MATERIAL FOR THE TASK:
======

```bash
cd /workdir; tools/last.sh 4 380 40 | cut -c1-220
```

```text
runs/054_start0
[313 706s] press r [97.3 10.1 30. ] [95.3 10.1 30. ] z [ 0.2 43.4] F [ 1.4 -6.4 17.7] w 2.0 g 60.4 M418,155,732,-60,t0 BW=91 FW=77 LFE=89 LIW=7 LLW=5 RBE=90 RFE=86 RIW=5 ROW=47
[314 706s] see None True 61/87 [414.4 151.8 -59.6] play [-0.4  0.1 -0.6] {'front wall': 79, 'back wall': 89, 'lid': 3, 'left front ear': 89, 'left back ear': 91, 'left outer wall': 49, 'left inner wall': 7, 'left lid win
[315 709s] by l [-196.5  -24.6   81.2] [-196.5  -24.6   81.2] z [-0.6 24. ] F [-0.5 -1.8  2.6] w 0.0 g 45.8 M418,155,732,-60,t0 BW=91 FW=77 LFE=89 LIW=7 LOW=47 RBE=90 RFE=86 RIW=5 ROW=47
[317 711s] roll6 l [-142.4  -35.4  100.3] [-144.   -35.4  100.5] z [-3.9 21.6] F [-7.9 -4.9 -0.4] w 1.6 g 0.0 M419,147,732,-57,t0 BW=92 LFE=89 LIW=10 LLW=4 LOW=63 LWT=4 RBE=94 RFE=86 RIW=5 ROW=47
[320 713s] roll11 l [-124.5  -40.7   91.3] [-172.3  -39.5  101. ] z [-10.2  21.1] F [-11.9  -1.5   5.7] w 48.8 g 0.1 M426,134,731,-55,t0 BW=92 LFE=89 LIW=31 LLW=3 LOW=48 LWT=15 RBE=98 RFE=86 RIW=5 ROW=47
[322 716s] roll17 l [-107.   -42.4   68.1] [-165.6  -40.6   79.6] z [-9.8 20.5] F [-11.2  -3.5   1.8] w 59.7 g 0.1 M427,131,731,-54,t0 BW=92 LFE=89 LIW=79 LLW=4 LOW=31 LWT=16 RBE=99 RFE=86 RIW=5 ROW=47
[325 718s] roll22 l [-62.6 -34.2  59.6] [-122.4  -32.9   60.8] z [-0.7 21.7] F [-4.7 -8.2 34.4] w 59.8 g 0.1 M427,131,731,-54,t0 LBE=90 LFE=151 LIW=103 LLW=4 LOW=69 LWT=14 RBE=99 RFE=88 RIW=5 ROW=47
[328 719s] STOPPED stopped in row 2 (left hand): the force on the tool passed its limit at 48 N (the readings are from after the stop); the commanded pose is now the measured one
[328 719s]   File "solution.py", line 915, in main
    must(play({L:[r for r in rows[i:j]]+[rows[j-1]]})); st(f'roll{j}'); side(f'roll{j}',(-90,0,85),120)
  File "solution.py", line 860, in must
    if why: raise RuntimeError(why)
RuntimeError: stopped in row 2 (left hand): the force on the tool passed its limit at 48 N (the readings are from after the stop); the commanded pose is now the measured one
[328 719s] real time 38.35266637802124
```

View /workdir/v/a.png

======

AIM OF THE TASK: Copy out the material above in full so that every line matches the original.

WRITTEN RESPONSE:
```bash
cd /workdir; tools/last.sh 4 380 40 | cut -c1-220
```

```text
runs/054_start0
[313 706s] press r [97.3 10.1 30. ] [95.3 10.1 30. ] z [ 0.2 43.4] F [ 1.4 -6.4 17.7] w 2.0 g 60.4 M418,155,732,-60,t0 BW=91 FW=77 LFE=89 LIW=7 LLW=5 RBE=90 RFE=86 RIW=5 ROW=47
[314 706s] see None True 61/87 [414.4 151.8 -59.6] play [-0.4  0.1 -0.6] {'front wall': 79, 'back wall': 89, 'lid': 3, 'left front ear': 89, 'left back ear': 91, 'left outer wall': 49, 'left inner wall': 7, 'left lid win
[315 709s] by l [-196.5  -24.6   81.2] [-196.5  -24.6   81.2] z [-0.6 24. ] F [-0.5 -1.8  2.6] w 0.0 g 45.8 M418,155,732,-60,t0 BW=91 FW=77 LFE=89 LIW=7 LOW=47 RBE=90 RFE=86 RIW=5 ROW=47
[317 711s] roll6 l [-142.4  -35.4  100.3] [-144.   -35.4  100.5] z [-3.9 21.6] F [-7.9 -4.9 -0.4] w 1.6 g 0.0 M419,147,732,-57,t0 BW=92 LFE=89 LIW=10 LLW=4 LOW=63 LWT=4 RBE=94 RFE=86 RIW=5 ROW=47
[320 713s] roll11 l [-124.5  -40.7   91.3] [-172.3  -39.5  101. ] z [-10.2  21.1] F [-11.9  -1.5   5.7] w 48.8 g 0.1 M426,134,731,-55,t0 BW=92 LFE=89 LIW=31 LLW=3 LOW=48 LWT=15 RBE=98 RFE=86 RIW=5 ROW=47
[322 716s] roll17 l [-107.   -42.4   68.1] [-165.6  -40.6   79.6] z [-9.8 20.5] F [-11.2  -3.5   1.8] w 59.7 g 0.1 M427,131,731,-54,t0 BW=92 LFE=89 LIW=79 LLW=4 LOW=31 LWT=16 RBE=99 RFE=86 RIW=5 ROW=47
[325 718s] roll22 l [-62.6 -34.2  59.6] [-122.4  -32.9   60.8] z [-0.7 21.7] F [-4.7 -8.2 34.4] w 59.8 g 0.1 M427,131,731,-54,t0 LBE=90 LFE=151 LIW=103 LLW=4 LOW=69 LWT=14 RBE=99 RFE=88 RIW=5 ROW=47
[328 719s] STOPPED stopped in row 2 (left hand): the force on the tool passed its limit at 48 N (the readings are from after the stop); the commanded pose is now the measured one
[328 719s]   File "solution.py", line 915, in main
    must(play({L:[r for r in rows[i:j]]+[rows[j-1]]})); st(f'roll{j}'); side(f'roll{j}',(-90,0,85),120)
  File "solution.py", line 860, in must
    if why: raise RuntimeError(why)
RuntimeError: stopped in row 2 (left hand): the force on the tool passed its limit at 48 N (the readings are from after the stop); the commanded pose is now the measured one
[328 719s] real time 38.35266637802124
```

View /workdir/v/a.png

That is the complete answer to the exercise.